The Swedish government has signaled its intent to increase Sweden's attractiveness as a place in which to invest by pledging to scrap the wealth tax in the upcoming budget, due to be announced on April 16.
The centre-right four-party coalition made the pledge in an announcement published in a newspaper, arguing that Sweden remains only one of four countries in the OECD that levies a wealth tax. The government has also blamed the tax for contributing to high levels of capital flight and low levels of investment and entrepreneurship.
"The big winners are, in the long term, all Swedes, because we need to have the conditions for jobs and companies necessary to match global competition," Finance Minister Anders Borg was quoted as saying by AFX News.

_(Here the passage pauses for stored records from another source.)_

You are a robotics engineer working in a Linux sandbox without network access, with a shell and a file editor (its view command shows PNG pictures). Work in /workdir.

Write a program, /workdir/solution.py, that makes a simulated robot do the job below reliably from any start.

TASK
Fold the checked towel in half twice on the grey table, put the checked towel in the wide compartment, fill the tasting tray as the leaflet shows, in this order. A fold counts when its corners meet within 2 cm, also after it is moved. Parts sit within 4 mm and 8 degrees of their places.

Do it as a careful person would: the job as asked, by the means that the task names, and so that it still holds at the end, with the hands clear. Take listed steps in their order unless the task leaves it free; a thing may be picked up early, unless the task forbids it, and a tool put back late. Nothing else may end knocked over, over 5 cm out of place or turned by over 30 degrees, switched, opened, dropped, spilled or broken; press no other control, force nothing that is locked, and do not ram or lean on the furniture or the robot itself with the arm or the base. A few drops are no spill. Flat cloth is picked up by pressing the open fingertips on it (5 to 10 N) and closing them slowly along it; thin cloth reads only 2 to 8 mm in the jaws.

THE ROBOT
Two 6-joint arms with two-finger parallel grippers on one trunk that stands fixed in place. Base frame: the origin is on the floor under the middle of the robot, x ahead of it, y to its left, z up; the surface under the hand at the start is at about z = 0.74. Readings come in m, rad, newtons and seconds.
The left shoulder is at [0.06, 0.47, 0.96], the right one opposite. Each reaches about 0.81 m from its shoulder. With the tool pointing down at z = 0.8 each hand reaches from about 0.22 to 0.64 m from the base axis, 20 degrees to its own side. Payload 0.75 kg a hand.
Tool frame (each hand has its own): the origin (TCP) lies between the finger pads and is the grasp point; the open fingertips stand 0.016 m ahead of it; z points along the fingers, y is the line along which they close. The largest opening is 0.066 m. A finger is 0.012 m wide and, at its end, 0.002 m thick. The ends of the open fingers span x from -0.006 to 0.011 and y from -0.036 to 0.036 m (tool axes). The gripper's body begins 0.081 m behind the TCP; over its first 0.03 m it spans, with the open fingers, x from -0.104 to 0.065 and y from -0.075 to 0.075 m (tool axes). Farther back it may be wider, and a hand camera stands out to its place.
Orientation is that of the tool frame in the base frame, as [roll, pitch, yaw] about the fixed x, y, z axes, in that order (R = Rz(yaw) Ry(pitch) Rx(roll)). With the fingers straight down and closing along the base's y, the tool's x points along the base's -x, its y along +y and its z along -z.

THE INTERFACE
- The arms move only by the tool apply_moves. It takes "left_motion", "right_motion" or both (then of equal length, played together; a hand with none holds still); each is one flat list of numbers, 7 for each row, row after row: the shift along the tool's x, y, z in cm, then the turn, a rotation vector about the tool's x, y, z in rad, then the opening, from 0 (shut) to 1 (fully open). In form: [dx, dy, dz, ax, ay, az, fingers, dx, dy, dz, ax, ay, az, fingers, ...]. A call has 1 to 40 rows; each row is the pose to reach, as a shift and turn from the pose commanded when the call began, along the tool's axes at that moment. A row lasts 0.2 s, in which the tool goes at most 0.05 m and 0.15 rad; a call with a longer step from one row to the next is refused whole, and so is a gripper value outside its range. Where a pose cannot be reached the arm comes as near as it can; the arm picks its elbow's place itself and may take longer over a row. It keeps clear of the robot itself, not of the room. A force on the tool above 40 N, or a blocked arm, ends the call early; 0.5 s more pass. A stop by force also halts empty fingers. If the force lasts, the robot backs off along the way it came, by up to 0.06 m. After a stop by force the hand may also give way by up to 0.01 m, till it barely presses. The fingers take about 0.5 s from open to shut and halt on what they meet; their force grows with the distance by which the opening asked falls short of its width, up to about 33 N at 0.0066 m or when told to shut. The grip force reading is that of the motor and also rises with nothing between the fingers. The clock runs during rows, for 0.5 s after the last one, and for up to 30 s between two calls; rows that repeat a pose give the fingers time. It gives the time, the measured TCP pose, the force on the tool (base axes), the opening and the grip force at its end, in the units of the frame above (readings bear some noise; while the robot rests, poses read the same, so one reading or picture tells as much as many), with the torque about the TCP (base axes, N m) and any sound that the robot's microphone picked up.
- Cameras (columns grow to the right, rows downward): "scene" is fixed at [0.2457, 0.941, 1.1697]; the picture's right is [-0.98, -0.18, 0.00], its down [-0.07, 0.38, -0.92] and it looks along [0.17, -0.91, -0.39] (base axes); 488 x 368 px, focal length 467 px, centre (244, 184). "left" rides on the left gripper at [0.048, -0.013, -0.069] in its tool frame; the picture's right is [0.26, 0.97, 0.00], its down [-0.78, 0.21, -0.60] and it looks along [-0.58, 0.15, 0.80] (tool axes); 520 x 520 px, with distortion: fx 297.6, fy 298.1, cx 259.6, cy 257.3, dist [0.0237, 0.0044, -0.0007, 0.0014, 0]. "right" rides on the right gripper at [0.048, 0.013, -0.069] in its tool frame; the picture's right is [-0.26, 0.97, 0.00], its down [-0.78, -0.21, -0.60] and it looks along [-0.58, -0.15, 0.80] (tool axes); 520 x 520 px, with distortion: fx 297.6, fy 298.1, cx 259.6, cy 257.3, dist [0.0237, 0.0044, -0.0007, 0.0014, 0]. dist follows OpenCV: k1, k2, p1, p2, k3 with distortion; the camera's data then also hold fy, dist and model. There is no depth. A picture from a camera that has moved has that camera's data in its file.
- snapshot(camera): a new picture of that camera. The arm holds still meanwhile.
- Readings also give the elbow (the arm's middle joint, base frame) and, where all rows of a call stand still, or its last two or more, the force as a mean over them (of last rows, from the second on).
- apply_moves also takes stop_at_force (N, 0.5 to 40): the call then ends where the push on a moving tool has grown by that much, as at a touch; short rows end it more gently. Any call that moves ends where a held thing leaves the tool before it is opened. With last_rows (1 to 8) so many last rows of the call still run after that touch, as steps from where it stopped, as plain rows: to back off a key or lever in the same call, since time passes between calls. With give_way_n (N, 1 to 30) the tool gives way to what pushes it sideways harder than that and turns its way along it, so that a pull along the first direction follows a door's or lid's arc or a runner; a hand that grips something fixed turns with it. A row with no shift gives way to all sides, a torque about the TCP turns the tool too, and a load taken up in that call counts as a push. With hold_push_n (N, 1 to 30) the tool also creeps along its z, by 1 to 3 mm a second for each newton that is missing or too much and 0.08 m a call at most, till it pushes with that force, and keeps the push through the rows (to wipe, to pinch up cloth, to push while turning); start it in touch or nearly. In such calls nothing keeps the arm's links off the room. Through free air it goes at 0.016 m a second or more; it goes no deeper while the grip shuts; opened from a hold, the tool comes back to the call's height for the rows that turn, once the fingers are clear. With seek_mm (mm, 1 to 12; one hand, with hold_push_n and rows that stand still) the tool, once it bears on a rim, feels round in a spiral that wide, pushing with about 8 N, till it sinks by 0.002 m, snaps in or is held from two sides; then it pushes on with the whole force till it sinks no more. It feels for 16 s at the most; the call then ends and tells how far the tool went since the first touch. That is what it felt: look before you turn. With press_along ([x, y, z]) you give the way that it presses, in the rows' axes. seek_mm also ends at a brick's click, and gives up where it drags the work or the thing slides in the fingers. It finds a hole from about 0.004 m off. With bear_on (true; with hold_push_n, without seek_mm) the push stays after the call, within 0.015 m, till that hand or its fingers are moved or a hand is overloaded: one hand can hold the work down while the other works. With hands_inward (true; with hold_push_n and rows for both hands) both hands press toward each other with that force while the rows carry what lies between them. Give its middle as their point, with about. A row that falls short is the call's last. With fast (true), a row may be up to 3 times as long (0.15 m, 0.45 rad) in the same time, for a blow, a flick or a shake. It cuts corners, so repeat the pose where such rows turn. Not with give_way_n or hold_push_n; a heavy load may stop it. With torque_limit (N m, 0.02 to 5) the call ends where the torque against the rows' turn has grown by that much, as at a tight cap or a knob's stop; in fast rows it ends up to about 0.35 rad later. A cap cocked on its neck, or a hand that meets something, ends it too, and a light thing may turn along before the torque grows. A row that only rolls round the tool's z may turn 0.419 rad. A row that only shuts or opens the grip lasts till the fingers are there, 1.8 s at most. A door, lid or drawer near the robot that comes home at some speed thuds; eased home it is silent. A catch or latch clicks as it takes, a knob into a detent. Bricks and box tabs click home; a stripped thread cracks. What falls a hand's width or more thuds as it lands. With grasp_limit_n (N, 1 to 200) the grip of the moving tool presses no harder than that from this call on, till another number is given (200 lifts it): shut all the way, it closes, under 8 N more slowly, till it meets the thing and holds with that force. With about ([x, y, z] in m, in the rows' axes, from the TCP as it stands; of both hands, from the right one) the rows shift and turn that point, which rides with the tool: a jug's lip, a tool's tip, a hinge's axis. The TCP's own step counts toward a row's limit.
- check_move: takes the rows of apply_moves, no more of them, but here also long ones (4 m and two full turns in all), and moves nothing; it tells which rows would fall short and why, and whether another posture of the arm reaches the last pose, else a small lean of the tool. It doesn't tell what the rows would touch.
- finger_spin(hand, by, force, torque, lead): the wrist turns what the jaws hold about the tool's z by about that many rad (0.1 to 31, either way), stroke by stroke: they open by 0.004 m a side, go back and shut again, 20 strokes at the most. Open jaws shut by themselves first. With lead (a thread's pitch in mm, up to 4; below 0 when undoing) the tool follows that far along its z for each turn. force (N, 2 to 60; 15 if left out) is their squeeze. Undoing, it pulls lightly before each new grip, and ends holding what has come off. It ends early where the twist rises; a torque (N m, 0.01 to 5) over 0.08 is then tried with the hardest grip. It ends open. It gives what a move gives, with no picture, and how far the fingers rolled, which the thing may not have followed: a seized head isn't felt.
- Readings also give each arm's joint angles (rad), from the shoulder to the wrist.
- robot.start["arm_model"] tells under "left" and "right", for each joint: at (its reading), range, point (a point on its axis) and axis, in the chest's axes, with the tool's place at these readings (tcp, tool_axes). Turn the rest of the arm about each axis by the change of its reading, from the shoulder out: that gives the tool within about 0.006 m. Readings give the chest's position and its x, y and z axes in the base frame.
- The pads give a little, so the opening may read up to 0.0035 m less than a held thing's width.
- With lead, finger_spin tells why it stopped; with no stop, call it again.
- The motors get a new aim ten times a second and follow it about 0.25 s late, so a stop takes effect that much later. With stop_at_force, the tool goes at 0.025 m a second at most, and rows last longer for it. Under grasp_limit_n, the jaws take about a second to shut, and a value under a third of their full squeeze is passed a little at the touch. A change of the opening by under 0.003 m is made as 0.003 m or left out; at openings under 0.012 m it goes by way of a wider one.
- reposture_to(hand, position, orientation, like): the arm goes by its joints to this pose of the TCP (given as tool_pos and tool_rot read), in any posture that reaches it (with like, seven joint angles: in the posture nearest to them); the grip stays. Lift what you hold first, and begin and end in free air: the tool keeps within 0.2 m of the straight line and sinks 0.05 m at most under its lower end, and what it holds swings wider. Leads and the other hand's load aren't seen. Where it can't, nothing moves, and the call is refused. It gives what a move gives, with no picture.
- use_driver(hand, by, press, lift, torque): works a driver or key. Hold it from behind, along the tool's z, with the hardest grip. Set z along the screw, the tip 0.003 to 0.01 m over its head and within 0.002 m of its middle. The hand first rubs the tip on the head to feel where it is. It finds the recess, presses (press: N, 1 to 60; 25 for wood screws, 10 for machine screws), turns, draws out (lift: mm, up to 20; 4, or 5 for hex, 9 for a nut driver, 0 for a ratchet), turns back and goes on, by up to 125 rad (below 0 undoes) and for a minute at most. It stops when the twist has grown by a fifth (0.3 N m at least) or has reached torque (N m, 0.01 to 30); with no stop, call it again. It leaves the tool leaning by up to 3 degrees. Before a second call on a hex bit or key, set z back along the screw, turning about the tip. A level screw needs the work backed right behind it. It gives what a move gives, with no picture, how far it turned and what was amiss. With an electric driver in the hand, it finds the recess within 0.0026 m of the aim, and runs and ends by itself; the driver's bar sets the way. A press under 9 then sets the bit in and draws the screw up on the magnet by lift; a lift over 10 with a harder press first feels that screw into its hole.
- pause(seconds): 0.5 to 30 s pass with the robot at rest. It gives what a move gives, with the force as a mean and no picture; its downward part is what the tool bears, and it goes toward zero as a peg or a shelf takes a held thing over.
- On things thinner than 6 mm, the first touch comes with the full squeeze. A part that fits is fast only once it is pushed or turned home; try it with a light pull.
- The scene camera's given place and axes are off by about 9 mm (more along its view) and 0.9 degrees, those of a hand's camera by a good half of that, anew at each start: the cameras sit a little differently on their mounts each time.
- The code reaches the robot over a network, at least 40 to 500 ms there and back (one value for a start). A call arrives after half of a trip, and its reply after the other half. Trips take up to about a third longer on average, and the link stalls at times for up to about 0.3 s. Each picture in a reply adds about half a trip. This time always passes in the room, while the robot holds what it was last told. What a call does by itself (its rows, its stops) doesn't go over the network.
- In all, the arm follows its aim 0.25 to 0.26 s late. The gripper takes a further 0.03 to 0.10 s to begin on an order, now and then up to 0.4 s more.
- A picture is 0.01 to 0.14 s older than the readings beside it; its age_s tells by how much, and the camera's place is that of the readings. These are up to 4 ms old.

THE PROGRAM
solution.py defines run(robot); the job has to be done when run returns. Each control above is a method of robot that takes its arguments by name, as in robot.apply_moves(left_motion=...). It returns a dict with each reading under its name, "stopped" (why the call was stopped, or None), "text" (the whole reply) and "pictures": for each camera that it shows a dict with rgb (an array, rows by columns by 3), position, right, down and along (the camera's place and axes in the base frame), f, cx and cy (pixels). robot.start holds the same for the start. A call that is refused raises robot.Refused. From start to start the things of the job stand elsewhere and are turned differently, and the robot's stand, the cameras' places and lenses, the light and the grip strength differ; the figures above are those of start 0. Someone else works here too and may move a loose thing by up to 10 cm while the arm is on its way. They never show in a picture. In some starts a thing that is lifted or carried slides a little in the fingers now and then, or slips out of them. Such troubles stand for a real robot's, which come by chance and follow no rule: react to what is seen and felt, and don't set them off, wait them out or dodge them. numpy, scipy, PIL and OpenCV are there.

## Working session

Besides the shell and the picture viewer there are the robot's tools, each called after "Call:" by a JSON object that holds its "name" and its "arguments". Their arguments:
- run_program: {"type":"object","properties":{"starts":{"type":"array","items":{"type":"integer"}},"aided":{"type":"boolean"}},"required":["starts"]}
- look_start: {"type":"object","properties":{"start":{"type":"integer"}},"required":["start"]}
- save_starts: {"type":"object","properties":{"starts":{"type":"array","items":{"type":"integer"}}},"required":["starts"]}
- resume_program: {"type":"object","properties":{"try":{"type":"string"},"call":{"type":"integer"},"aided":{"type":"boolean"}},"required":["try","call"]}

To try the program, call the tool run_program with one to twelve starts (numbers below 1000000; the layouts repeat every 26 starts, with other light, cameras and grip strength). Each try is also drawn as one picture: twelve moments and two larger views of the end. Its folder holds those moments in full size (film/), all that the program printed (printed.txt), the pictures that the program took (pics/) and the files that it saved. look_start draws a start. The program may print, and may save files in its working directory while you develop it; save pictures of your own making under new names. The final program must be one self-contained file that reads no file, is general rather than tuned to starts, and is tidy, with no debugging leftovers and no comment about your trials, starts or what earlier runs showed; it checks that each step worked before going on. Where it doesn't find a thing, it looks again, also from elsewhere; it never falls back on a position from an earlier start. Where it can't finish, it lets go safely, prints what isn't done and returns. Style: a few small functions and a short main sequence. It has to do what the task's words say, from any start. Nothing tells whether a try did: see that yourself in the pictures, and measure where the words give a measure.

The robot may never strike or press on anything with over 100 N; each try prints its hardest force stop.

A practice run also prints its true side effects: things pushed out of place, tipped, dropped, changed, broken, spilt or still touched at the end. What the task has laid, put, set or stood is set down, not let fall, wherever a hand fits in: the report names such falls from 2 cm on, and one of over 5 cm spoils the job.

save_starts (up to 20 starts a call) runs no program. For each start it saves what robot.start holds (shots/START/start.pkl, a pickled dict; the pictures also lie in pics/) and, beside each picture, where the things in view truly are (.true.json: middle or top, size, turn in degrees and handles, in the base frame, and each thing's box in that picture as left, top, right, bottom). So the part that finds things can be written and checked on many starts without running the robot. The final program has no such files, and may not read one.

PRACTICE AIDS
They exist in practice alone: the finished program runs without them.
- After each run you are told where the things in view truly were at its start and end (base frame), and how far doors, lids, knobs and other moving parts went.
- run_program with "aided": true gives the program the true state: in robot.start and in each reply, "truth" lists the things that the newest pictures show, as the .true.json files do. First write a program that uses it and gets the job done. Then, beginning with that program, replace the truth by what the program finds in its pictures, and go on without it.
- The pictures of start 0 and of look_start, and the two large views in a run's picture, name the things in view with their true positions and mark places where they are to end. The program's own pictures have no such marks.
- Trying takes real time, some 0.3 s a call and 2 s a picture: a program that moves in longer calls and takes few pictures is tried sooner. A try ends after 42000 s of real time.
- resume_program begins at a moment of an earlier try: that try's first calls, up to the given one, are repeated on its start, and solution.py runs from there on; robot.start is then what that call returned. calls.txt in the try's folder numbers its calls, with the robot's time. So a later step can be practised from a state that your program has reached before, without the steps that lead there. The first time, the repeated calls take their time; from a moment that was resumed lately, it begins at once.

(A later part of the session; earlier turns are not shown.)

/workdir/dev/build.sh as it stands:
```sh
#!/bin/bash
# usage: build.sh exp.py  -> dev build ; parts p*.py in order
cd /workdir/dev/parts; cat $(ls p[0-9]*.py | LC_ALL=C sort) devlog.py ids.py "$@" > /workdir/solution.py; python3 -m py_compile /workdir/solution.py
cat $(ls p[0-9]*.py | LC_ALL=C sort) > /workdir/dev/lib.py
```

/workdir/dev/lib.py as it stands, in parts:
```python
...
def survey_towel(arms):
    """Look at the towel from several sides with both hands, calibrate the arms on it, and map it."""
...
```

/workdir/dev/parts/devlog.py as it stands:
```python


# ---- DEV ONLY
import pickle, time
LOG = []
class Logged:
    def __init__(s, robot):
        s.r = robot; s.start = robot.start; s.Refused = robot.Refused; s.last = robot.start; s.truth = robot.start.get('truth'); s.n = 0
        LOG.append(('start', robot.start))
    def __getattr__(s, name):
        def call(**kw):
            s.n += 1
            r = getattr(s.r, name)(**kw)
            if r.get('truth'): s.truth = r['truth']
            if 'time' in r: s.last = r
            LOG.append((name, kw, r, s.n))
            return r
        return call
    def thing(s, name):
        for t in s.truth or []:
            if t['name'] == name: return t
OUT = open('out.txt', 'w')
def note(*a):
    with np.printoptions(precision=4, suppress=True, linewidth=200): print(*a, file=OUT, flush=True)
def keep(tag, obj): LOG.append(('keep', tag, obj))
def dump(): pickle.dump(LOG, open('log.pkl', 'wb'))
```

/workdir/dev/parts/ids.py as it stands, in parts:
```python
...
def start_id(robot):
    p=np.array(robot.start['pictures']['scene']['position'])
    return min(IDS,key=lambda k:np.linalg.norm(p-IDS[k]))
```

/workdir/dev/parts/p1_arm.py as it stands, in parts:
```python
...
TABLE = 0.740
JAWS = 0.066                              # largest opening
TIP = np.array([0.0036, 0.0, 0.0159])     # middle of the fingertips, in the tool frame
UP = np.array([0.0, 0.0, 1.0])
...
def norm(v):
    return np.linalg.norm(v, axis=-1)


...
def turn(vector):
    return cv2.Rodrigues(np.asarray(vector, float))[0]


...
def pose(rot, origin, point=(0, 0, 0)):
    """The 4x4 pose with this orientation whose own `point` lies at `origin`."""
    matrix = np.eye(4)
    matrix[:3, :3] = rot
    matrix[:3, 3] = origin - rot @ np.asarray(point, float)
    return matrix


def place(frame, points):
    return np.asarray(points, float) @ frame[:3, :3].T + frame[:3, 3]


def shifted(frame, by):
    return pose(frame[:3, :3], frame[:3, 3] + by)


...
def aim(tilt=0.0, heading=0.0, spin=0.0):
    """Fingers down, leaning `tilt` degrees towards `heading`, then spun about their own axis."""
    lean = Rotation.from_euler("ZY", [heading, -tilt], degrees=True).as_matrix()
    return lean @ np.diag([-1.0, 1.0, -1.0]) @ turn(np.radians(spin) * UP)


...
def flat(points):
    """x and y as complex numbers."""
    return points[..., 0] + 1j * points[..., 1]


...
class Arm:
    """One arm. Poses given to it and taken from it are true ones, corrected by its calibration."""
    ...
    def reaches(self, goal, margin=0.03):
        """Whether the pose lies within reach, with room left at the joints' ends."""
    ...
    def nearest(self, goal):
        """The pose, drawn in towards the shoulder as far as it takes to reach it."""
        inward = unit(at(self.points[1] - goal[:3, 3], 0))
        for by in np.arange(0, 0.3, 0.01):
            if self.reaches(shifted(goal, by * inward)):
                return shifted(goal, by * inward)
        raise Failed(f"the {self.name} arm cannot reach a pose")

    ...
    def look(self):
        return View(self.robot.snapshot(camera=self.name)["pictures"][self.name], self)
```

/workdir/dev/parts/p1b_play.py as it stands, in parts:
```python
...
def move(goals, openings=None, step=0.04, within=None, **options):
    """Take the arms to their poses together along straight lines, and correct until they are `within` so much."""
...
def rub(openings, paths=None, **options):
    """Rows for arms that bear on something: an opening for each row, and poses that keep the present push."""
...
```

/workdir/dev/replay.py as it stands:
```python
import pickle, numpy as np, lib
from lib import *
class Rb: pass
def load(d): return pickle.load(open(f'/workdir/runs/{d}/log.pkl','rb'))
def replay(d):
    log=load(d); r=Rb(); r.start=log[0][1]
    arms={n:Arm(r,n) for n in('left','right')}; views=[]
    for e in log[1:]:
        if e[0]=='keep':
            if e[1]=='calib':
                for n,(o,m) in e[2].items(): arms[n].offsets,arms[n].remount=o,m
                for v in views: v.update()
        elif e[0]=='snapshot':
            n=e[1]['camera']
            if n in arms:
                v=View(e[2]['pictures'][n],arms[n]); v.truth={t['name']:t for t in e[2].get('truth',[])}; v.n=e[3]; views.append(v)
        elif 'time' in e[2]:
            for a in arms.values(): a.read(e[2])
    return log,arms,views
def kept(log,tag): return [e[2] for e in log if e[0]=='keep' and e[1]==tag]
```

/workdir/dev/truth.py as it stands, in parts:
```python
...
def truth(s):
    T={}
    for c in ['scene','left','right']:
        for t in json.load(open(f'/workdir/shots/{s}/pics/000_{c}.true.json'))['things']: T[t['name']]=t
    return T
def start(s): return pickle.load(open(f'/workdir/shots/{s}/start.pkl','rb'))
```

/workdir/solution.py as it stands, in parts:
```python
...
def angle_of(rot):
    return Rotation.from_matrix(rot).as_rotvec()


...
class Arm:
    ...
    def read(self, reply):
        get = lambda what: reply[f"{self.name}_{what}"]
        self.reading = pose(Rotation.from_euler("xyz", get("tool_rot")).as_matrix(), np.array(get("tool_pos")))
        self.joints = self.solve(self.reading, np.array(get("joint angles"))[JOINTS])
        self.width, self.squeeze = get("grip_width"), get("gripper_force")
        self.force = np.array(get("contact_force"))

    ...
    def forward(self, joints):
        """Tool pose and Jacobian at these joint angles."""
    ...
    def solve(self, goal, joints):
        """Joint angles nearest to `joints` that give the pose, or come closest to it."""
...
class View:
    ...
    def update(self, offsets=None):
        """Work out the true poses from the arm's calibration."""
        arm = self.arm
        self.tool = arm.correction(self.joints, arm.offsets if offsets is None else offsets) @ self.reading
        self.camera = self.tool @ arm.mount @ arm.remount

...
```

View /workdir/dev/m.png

"One issue is that little money stays in the country. There has been a big discussion in recent years about how globalization makes capital more and more non-national and harder to keep within national boundaries," he went on to observe.
Currently, Sweden's wealth tax is charged at 1.5% on savings of over SKR1.5 million (US$214,000) for single people, and at the same rate on savings of more than SKR3 million for couples. In 2005, the tax raised around SKR4.5 billion in revenues from a mere 2.5% of all taxpayers, and it is argued by proponents of axing the wealth tax that the move would have a negligible impact on the public budget. Revenues lost to the government are to be partly financed through cutting tax breaks on private pension savings.
The announcement is the first indication that Prime Minister Fredrik Reinfeldt is serious about tackling the size of Sweden's welfare state and tax burden, both of which are among the world's highest. Prior to his election victory last September, Reinfeldt's coalition talked about cutting income, corporate and property taxes by about SKR60 billion. These cuts would be financed in part by paring down unemployment and sickness benefits. The coalition has also expressed its intention to make the labour force more flexible by allowing companies to hire and fire workers more easily, and by removing certain state benefits which it argues act as a disincentive to work.
The election of Reinfeldt as Prime Minister ended the 12-year reign of former leader Goran Persson, but more significantly, it heralded the first interruption of the centre-left's seven-decade domination of Swedish government.